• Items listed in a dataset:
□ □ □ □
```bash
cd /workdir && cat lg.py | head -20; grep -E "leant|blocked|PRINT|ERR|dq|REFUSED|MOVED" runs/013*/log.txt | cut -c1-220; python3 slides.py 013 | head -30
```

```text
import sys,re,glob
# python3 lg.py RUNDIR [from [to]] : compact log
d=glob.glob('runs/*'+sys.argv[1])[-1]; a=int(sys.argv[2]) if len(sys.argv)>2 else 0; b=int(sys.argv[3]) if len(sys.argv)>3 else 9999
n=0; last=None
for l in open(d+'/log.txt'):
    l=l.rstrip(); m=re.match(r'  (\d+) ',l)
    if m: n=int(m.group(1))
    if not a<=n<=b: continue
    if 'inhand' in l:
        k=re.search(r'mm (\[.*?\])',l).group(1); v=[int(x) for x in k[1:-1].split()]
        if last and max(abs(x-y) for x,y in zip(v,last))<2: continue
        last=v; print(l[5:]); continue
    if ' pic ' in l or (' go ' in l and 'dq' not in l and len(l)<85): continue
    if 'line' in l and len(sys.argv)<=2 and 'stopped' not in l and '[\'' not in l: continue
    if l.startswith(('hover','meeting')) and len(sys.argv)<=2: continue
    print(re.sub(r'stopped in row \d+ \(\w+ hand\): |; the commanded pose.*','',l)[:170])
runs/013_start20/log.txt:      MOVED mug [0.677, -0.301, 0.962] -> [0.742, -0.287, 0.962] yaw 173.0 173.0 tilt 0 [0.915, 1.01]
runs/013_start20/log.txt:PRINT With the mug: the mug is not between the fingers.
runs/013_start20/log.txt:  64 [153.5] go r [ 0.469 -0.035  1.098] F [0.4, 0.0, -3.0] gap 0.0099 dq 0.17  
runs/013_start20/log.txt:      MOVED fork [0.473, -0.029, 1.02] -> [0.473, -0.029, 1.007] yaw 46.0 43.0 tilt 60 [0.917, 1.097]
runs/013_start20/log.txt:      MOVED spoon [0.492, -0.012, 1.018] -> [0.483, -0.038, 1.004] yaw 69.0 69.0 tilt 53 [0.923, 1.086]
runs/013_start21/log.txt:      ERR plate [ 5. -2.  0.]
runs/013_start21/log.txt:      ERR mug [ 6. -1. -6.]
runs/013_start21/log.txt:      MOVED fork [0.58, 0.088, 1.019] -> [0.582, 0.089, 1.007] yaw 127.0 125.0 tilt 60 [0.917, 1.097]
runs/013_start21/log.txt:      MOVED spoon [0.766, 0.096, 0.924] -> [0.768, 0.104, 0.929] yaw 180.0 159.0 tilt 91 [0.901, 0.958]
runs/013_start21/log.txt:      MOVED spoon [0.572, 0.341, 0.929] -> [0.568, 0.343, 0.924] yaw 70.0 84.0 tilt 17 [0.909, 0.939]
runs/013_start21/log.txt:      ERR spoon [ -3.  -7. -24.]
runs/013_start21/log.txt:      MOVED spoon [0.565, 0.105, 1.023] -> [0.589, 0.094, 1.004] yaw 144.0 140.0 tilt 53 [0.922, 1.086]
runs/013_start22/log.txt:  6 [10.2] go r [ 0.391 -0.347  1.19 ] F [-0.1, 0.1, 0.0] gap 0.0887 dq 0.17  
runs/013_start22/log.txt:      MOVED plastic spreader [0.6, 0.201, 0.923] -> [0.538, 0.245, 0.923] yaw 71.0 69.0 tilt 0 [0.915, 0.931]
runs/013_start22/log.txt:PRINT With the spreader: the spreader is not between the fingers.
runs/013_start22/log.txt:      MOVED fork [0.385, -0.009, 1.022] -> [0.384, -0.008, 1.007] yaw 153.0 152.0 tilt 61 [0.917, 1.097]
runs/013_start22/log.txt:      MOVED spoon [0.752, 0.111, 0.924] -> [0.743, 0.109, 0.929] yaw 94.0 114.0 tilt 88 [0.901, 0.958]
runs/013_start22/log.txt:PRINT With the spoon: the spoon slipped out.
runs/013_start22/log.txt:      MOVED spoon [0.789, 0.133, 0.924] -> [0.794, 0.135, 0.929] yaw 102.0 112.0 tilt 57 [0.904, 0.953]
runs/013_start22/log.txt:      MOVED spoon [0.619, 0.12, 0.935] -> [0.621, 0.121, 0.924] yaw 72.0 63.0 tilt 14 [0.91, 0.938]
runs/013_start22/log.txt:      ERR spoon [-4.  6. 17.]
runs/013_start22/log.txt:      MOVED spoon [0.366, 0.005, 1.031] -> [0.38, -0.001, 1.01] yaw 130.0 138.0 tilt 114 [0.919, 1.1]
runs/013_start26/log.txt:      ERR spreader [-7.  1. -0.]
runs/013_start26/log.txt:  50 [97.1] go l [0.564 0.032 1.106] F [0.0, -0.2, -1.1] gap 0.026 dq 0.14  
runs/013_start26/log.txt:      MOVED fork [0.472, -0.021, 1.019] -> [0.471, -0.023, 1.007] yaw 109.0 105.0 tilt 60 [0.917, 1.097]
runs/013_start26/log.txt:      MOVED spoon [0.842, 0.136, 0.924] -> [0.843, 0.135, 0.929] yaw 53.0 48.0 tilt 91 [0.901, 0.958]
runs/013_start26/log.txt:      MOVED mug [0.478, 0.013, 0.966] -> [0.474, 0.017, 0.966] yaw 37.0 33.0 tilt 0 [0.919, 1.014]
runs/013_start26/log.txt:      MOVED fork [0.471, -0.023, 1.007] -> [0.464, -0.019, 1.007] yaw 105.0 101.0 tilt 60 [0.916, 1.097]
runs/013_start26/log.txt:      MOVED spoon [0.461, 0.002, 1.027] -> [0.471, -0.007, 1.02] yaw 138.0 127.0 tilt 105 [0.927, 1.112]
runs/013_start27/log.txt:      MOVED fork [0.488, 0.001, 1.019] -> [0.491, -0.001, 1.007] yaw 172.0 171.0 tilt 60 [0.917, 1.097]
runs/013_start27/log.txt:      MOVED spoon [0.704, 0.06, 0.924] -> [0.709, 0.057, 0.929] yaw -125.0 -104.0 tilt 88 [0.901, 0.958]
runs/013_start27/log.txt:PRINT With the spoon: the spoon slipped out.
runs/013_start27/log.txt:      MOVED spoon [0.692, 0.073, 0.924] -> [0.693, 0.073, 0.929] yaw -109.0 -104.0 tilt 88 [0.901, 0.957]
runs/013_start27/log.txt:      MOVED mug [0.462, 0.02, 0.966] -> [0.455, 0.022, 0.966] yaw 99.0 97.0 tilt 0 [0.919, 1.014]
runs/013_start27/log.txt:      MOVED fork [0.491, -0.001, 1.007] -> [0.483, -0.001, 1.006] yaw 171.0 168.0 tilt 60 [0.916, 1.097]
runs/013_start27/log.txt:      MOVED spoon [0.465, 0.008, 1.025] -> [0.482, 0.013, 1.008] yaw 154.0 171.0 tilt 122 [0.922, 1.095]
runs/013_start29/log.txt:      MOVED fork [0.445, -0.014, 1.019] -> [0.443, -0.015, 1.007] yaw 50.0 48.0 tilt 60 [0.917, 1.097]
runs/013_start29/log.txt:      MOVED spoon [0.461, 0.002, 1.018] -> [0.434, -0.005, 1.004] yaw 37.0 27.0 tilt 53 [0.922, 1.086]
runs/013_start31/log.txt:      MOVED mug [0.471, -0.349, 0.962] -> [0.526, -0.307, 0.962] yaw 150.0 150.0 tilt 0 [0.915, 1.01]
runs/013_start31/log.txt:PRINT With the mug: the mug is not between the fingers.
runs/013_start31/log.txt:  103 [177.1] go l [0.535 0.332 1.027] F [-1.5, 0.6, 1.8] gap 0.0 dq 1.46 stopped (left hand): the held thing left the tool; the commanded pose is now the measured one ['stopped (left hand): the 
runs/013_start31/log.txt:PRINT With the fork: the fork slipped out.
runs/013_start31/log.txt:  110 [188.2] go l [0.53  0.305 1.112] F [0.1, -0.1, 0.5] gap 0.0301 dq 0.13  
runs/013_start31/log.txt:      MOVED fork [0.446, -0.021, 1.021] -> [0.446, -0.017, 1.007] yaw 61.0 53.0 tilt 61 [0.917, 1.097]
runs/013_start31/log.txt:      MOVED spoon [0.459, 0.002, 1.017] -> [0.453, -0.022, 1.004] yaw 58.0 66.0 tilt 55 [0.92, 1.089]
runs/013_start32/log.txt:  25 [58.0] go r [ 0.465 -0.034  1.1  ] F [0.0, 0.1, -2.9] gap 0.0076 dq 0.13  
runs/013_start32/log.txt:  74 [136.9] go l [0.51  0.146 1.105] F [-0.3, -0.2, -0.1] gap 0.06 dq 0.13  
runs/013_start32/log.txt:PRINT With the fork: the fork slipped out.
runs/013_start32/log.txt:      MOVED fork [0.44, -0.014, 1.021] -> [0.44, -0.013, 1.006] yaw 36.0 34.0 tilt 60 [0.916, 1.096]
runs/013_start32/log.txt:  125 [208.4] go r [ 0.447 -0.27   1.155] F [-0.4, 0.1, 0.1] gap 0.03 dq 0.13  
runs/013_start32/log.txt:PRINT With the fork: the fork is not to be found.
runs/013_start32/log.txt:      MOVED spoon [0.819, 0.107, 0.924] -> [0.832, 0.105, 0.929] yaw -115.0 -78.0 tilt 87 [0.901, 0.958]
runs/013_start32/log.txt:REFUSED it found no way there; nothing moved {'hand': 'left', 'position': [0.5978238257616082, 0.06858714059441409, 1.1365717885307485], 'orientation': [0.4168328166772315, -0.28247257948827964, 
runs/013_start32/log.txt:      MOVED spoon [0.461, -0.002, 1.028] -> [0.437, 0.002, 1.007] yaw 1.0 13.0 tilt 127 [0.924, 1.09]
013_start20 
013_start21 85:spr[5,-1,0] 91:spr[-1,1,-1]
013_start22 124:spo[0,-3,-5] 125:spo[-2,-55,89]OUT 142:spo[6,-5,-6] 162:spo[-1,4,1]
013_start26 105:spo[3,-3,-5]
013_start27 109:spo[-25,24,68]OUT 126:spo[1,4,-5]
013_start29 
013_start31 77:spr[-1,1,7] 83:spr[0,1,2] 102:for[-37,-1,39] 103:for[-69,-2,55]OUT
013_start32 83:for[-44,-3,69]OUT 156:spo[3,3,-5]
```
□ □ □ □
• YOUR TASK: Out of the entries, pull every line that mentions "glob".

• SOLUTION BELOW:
import sys,re,glob
d=glob.glob('runs/*'+sys.argv[1])[-1]; a=int(sys.argv[2]) if len(sys.argv)>2 else 0; b=int(sys.argv[3]) if len(sys.argv)>3 else 9999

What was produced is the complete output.